The PCL still exists today as a AAA league - one step below the majors - but it is purely an adjunct minor league system to the two major leagues.

However, this book is about the PCL's glory days, largely originating during the Depression and spanning the second world war and the first twelve years of the post-war era until the New York Giants and the Brooklyn Dodgers moved to the West Coast.

The PCL financed operations by charging admission for its own games and by selling contracts of its more promising stars to the established major league teams. But some visionaries had dreams of attaining major league status for the PCL, and it could have happened. A disproportionate amount of major-league level talent could be found on the West Coast, and PCL scouts were busy signing it up.

While one PCL owner was dryly reputed to have the reputation of throwing dollars around as though they were manhole covers, the pay could be more generous (the players whose contracts were sold to the majors even received a percentage of the sales price) and the opportunities for stardom could be GREATER than that which was available in the majors; moreover, the Pacific Coast was "home" to many of its players. Hence, some major leaguers sought to return there.

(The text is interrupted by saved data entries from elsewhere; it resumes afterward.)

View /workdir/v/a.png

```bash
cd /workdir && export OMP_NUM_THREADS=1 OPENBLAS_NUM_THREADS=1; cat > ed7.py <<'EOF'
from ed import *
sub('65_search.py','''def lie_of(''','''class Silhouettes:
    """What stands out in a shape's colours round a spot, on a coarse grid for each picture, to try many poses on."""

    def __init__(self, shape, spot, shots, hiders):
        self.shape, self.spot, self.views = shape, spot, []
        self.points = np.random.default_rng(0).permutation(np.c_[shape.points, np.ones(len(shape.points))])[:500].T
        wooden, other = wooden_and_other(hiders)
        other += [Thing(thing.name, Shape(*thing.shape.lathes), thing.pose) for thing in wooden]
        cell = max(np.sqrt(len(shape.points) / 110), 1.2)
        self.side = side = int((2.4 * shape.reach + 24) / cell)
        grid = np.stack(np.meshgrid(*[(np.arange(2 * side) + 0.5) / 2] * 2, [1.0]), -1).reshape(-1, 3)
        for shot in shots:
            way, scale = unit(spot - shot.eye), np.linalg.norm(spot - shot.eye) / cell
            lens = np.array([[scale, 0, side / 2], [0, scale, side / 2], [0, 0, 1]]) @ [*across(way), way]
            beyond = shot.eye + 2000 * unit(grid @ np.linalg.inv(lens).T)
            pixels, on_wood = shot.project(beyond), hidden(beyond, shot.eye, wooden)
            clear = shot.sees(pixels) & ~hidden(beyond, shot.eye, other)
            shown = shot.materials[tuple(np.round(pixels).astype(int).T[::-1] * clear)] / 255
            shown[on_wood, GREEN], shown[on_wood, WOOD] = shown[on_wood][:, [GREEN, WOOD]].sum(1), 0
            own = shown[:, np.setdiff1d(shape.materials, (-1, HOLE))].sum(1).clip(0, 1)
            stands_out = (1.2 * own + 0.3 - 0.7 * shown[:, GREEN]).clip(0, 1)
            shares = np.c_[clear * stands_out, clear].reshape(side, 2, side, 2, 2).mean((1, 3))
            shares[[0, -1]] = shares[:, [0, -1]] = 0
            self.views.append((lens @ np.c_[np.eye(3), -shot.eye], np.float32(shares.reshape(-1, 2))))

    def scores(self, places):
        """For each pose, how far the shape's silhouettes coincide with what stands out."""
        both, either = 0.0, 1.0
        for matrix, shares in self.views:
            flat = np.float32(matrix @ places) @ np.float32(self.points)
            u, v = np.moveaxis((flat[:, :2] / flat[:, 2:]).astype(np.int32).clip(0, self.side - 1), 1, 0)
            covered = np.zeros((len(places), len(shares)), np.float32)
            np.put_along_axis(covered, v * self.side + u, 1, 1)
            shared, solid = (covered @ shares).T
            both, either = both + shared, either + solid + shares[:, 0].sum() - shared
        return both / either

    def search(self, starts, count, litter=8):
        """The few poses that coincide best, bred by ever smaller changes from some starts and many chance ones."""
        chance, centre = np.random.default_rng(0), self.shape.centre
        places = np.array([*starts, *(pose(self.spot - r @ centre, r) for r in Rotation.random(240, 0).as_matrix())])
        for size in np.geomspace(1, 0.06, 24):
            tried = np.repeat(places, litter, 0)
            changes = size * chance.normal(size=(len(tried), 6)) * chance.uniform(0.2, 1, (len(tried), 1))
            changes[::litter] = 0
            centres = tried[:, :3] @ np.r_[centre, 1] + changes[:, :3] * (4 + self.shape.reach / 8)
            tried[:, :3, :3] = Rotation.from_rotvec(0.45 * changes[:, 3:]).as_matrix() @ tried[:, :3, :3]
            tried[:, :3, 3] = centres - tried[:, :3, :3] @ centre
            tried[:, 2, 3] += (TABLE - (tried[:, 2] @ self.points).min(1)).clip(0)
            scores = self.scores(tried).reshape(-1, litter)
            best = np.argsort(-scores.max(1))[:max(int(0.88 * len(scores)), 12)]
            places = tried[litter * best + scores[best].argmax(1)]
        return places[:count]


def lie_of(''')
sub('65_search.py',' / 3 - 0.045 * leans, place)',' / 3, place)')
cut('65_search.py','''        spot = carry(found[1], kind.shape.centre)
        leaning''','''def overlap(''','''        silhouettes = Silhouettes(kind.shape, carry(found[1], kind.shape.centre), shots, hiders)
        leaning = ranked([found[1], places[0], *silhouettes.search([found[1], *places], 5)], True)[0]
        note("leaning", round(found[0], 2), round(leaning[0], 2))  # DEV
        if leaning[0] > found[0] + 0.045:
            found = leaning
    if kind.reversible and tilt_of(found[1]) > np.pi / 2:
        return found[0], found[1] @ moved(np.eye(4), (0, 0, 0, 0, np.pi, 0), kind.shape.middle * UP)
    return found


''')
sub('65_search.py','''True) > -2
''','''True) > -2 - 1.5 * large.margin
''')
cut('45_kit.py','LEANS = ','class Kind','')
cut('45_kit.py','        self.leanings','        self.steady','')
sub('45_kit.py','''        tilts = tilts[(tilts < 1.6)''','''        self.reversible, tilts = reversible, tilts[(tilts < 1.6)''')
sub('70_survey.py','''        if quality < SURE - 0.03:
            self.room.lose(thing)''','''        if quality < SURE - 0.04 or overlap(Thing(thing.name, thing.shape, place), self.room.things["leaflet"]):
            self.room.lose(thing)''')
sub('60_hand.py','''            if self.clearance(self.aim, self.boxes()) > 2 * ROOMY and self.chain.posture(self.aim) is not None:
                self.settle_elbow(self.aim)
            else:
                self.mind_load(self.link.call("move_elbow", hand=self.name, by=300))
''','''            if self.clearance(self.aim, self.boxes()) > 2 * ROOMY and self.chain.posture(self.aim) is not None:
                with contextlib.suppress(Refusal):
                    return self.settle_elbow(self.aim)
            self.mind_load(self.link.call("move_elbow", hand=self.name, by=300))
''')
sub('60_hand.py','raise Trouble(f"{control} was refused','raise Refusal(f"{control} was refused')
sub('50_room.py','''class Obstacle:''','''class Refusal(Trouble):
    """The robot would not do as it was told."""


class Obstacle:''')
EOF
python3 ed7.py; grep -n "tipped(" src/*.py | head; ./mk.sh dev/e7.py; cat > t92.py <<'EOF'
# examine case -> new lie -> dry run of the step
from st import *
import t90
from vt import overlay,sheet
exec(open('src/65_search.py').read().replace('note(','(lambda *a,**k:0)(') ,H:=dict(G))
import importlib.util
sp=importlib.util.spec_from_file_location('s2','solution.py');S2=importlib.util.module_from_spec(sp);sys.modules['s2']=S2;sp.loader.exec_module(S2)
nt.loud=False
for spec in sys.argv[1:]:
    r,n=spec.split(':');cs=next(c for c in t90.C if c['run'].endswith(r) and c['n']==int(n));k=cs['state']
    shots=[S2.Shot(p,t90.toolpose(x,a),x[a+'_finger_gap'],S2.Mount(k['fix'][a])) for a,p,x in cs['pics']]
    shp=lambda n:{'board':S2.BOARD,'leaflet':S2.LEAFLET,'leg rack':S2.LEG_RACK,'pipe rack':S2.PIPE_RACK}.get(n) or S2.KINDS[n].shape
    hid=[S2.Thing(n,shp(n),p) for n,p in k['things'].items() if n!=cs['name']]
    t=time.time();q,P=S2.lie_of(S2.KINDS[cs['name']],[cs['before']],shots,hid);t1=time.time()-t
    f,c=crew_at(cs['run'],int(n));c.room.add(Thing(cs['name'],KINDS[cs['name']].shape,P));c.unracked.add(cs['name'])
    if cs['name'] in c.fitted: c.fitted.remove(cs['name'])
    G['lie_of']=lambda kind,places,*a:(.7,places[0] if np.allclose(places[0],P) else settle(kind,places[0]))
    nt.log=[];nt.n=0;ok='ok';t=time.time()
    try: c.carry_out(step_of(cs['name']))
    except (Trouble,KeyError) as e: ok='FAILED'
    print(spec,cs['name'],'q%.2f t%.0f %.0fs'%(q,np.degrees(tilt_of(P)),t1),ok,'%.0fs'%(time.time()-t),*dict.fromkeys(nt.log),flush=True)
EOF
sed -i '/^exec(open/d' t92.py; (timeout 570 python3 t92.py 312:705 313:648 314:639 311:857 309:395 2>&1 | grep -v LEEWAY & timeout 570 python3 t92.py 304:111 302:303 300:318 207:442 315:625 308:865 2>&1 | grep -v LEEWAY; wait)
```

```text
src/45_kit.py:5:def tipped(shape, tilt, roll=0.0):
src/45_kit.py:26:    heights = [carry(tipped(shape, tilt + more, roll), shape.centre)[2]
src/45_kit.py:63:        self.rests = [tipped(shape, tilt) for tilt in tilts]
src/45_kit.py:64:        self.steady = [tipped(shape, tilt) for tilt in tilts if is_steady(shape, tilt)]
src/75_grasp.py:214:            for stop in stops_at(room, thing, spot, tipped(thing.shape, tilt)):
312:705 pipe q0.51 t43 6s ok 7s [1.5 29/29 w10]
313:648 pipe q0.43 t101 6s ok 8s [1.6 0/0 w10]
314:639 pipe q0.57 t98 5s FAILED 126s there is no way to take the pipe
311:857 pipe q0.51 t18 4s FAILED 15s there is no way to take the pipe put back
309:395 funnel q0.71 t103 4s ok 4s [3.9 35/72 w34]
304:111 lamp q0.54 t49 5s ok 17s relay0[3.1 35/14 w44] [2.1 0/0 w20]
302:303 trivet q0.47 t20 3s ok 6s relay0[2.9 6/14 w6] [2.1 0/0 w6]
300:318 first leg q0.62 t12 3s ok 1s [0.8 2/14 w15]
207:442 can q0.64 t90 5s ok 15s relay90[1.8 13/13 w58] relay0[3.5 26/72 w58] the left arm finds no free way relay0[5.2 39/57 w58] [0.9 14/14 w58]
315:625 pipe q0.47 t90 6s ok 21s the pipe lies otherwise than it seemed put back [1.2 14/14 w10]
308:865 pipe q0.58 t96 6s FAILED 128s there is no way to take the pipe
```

And when the majors reluctantly granted the PCL "open classification" status, players drafted by the majors were accorded the option of waiving the draft and remaining with their respective PCL teams and were often rewarded with bonuses for doing so. The PCL could have evolved into a third major league, but the opposition from the established major league owners, who saw the potential for expansion or relocation to the West Coast long before moving the Giants and Dodgers there, was too great to overcome. The moves themselves sounded the death knell for the traditional conception of the league.

Its legacy includes the players who became stars or near-stars in the big leagues, such as Lefty O'Doul, Dolph Camilli, Maury Wills (amazingly enough, he was only an adequate shortstop and a sometime base-stealer during his PCL days, who didn`t reach stardom until he went to the Dodgers), and of course, Joe DiMaggio.

Startlingly, Dobbins fails to remind his readers that years before he electrified the country with his 56-game hitting streak, DiMaggio was thrilling West Coast fans with a 61 game hitting streak in the PCL. Both records are among the few that have withstood the test of time.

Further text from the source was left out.